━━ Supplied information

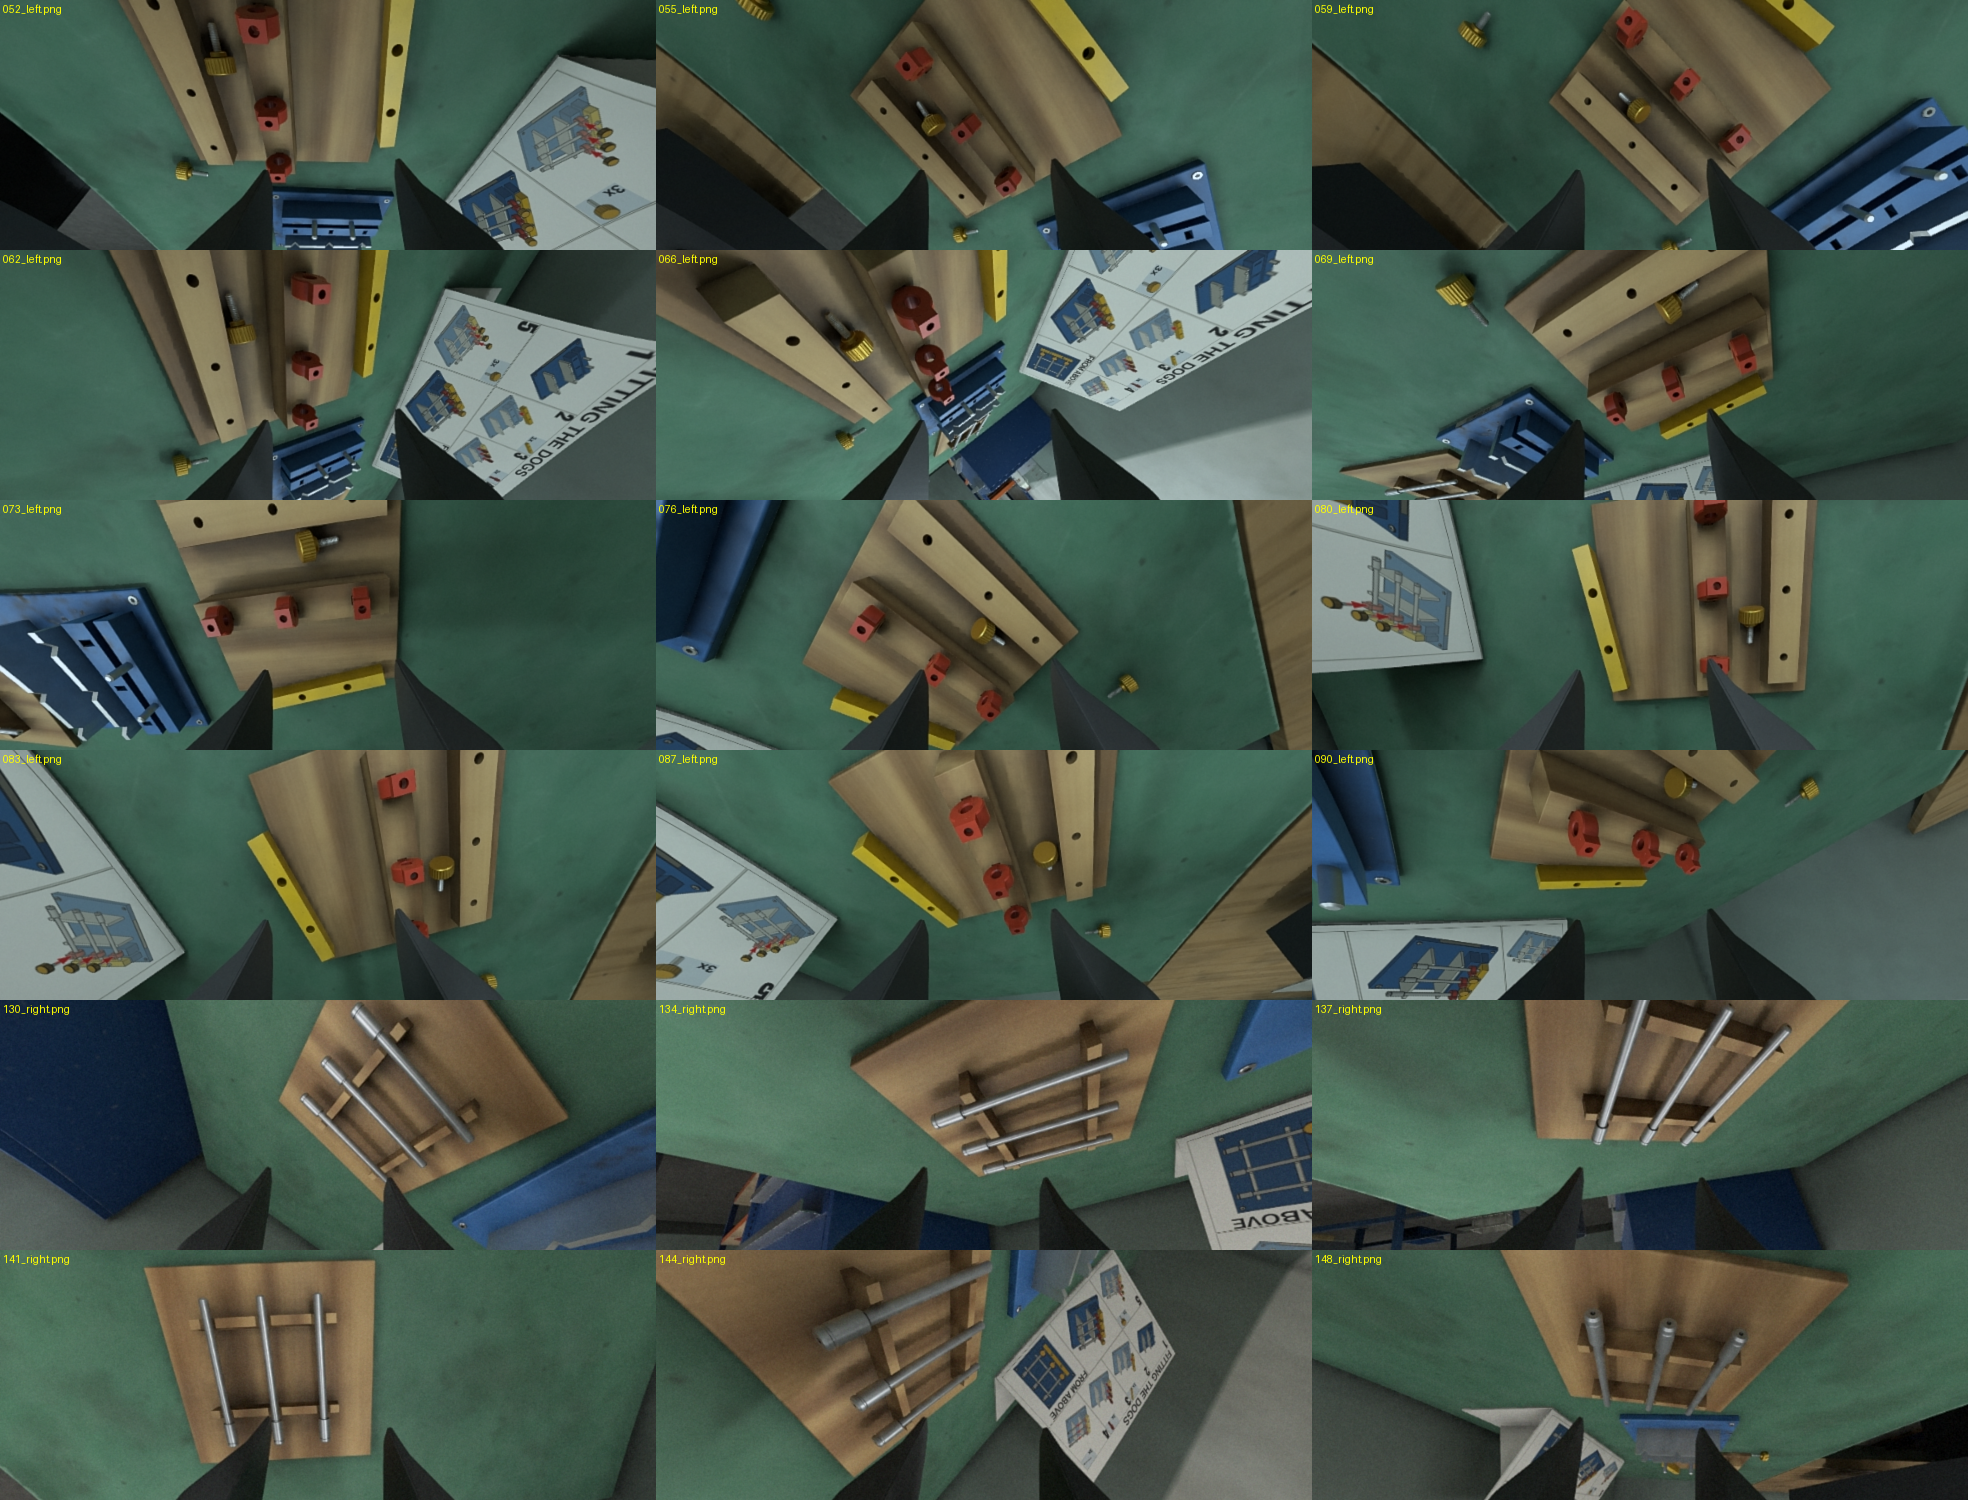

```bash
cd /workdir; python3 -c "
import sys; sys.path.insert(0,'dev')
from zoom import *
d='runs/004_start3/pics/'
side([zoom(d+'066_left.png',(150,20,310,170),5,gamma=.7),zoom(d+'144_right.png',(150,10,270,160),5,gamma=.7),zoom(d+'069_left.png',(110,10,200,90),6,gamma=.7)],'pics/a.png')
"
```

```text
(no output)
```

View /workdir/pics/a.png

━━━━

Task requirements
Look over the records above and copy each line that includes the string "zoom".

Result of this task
from zoom import *
side([zoom(d+'066_left.png',(150,20,310,170),5,gamma=.7),zoom(d+'144_right.png',(150,10,270,160),5,gamma=.7),zoom(d+'069_left.png',(110,10,200,90),6,gamma=.7)],'pics/a.png')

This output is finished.